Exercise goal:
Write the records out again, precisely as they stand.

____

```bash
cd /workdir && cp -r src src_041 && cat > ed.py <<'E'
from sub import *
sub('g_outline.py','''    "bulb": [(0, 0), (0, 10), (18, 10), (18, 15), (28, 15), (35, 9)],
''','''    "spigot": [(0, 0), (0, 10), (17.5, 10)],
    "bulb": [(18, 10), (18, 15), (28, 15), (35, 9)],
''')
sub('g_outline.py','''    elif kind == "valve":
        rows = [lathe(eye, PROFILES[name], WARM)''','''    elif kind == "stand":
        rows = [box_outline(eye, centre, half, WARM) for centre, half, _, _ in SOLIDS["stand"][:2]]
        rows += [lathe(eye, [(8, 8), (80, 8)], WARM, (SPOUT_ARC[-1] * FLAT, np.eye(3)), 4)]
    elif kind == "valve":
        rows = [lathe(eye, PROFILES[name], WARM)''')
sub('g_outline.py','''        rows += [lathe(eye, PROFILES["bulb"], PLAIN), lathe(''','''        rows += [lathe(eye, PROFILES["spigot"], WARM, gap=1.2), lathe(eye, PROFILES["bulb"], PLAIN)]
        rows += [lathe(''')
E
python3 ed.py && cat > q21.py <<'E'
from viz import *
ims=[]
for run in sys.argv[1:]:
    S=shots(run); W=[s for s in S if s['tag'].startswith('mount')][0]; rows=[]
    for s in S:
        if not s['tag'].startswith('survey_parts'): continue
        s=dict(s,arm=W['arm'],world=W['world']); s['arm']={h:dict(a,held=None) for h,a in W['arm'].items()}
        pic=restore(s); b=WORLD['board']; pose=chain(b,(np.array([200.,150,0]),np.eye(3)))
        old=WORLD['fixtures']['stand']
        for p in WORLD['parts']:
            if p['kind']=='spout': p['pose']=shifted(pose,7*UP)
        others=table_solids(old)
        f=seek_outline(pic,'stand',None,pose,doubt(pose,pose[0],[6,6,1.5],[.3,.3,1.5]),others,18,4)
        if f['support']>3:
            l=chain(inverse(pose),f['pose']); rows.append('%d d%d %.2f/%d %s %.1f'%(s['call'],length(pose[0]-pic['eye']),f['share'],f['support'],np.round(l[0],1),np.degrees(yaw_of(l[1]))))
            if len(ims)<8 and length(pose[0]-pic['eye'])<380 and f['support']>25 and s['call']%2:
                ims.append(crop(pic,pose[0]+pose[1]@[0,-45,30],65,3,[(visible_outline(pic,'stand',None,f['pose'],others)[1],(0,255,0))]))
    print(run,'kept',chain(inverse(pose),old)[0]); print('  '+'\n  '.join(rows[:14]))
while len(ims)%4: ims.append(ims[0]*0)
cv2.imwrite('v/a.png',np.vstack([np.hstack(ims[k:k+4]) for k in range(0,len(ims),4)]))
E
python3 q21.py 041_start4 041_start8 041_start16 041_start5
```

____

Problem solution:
```bash
cd /workdir && cp -r src src_041 && cat > ed.py <<'E'
from sub import *
sub('g_outline.py','''    "bulb": [(0, 0), (0, 10), (18, 10), (18, 15), (28, 15), (35, 9)],
''','''    "spigot": [(0, 0), (0, 10), (17.5, 10)],
    "bulb": [(18, 10), (18, 15), (28, 15), (35, 9)],
''')
sub('g_outline.py','''    elif kind == "valve":
        rows = [lathe(eye, PROFILES[name], WARM)''','''    elif kind == "stand":
        rows = [box_outline(eye, centre, half, WARM) for centre, half, _, _ in SOLIDS["stand"][:2]]
        rows += [lathe(eye, [(8, 8), (80, 8)], WARM, (SPOUT_ARC[-1] * FLAT, np.eye(3)), 4)]
    elif kind == "valve":
        rows = [lathe(eye, PROFILES[name], WARM)''')
sub('g_outline.py','''        rows += [lathe(eye, PROFILES["bulb"], PLAIN), lathe(''','''        rows += [lathe(eye, PROFILES["spigot"], WARM, gap=1.2), lathe(eye, PROFILES["bulb"], PLAIN)]
        rows += [lathe(''')
E
python3 ed.py && cat > q21.py <<'E'
from viz import *
ims=[]
for run in sys.argv[1:]:
    S=shots(run); W=[s for s in S if s['tag'].startswith('mount')][0]; rows=[]
    for s in S:
        if not s['tag'].startswith('survey_parts'): continue
        s=dict(s,arm=W['arm'],world=W['world']); s['arm']={h:dict(a,held=None) for h,a in W['arm'].items()}
        pic=restore(s); b=WORLD['board']; pose=chain(b,(np.array([200.,150,0]),np.eye(3)))
        old=WORLD['fixtures']['stand']
        for p in WORLD['parts']:
            if p['kind']=='spout': p['pose']=shifted(pose,7*UP)
        others=table_solids(old)
        f=seek_outline(pic,'stand',None,pose,doubt(pose,pose[0],[6,6,1.5],[.3,.3,1.5]),others,18,4)
        if f['support']>3:
            l=chain(inverse(pose),f['pose']); rows.append('%d d%d %.2f/%d %s %.1f'%(s['call'],length(pose[0]-pic['eye']),f['share'],f['support'],np.round(l[0],1),np.degrees(yaw_of(l[1]))))
            if len(ims)<8 and length(pose[0]-pic['eye'])<380 and f['support']>25 and s['call']%2:
                ims.append(crop(pic,pose[0]+pose[1]@[0,-45,30],65,3,[(visible_outline(pic,'stand',None,f['pose'],others)[1],(0,255,0))]))
    print(run,'kept',chain(inverse(pose),old)[0]); print('  '+'\n  '.join(rows[:14]))
while len(ims)%4: ims.append(ims[0]*0)
cv2.imwrite('v/a.png',np.vstack([np.hstack(ims[k:k+4]) for k in range(0,len(ims),4)]))
E
python3 q21.py 041_start4 041_start8 041_start16 041_start5
```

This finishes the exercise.